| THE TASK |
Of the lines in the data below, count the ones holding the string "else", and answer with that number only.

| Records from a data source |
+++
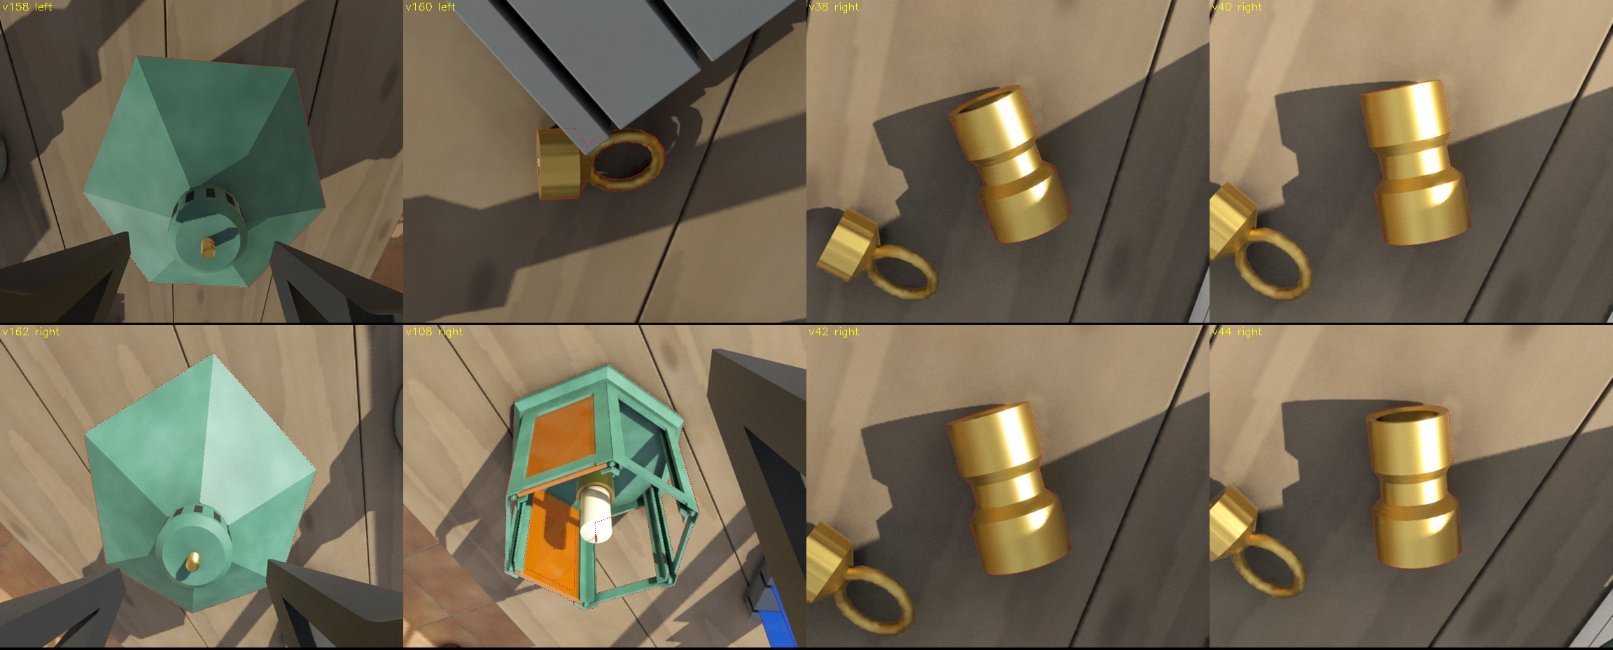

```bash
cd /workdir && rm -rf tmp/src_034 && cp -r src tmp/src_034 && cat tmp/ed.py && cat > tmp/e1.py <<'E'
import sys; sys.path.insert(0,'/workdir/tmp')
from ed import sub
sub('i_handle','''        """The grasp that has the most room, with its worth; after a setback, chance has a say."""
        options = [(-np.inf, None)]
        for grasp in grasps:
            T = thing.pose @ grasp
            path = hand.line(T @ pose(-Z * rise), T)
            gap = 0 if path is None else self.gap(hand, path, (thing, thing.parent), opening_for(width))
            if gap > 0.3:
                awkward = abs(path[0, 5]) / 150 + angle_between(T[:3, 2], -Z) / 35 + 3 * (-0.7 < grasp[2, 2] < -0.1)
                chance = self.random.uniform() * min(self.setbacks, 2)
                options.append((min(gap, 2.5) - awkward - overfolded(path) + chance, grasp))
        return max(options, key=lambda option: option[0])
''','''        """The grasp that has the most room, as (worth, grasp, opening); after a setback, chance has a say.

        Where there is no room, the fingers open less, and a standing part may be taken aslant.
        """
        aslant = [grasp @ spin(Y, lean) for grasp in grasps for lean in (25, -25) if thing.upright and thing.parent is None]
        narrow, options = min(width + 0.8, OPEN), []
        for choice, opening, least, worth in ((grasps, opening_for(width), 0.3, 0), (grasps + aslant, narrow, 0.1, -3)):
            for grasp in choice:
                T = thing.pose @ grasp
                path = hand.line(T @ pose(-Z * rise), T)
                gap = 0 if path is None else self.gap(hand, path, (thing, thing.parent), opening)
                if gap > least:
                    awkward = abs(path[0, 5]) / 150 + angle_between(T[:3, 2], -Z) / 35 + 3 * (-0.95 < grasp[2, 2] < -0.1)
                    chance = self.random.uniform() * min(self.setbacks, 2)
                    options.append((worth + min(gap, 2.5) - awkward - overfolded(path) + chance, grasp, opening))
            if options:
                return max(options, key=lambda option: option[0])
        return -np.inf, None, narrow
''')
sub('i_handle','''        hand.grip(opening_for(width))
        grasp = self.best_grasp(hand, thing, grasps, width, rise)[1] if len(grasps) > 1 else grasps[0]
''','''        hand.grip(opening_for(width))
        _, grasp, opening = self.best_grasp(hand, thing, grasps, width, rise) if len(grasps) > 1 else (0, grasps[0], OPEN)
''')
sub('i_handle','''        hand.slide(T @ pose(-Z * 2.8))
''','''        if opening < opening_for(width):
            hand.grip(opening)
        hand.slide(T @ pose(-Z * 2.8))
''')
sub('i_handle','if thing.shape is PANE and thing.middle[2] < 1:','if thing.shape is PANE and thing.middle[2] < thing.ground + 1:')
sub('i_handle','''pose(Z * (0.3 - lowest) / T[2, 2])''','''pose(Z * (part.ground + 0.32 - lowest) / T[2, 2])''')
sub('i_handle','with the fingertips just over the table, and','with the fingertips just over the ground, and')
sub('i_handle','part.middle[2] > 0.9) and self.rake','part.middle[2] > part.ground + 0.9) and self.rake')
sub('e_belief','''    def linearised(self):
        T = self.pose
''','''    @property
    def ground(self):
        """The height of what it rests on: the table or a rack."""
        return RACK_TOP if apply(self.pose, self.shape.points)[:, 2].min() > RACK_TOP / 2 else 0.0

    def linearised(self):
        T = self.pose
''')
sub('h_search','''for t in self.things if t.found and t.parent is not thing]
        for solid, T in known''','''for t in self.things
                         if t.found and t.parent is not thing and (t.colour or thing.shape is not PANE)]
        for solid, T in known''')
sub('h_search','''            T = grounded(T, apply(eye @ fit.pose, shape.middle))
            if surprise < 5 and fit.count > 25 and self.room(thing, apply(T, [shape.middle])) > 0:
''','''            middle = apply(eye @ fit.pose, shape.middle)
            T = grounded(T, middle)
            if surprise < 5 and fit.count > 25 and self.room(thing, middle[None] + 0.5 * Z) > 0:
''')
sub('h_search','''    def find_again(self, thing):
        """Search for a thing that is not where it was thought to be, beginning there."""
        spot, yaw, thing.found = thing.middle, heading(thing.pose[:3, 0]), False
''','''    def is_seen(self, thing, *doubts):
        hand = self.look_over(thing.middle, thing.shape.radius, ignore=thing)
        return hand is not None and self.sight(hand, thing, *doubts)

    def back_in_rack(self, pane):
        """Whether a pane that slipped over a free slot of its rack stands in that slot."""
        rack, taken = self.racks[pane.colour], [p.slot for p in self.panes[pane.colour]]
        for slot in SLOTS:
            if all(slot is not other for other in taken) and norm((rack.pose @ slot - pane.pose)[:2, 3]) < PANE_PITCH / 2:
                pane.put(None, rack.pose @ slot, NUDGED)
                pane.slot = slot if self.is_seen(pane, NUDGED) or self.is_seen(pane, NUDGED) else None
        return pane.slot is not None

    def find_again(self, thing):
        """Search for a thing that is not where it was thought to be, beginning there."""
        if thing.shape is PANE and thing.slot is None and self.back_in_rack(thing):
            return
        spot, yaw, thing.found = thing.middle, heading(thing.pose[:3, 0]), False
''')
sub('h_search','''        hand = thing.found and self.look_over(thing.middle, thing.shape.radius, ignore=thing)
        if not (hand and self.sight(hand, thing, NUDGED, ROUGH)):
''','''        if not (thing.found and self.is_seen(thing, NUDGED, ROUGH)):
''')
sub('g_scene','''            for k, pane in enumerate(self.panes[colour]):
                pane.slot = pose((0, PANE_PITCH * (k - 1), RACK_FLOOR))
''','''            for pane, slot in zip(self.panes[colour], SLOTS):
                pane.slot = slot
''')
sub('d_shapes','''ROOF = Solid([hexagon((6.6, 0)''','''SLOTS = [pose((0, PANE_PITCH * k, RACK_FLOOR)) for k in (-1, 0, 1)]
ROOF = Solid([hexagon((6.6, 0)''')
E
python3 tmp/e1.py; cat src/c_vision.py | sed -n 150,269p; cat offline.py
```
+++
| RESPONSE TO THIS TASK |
6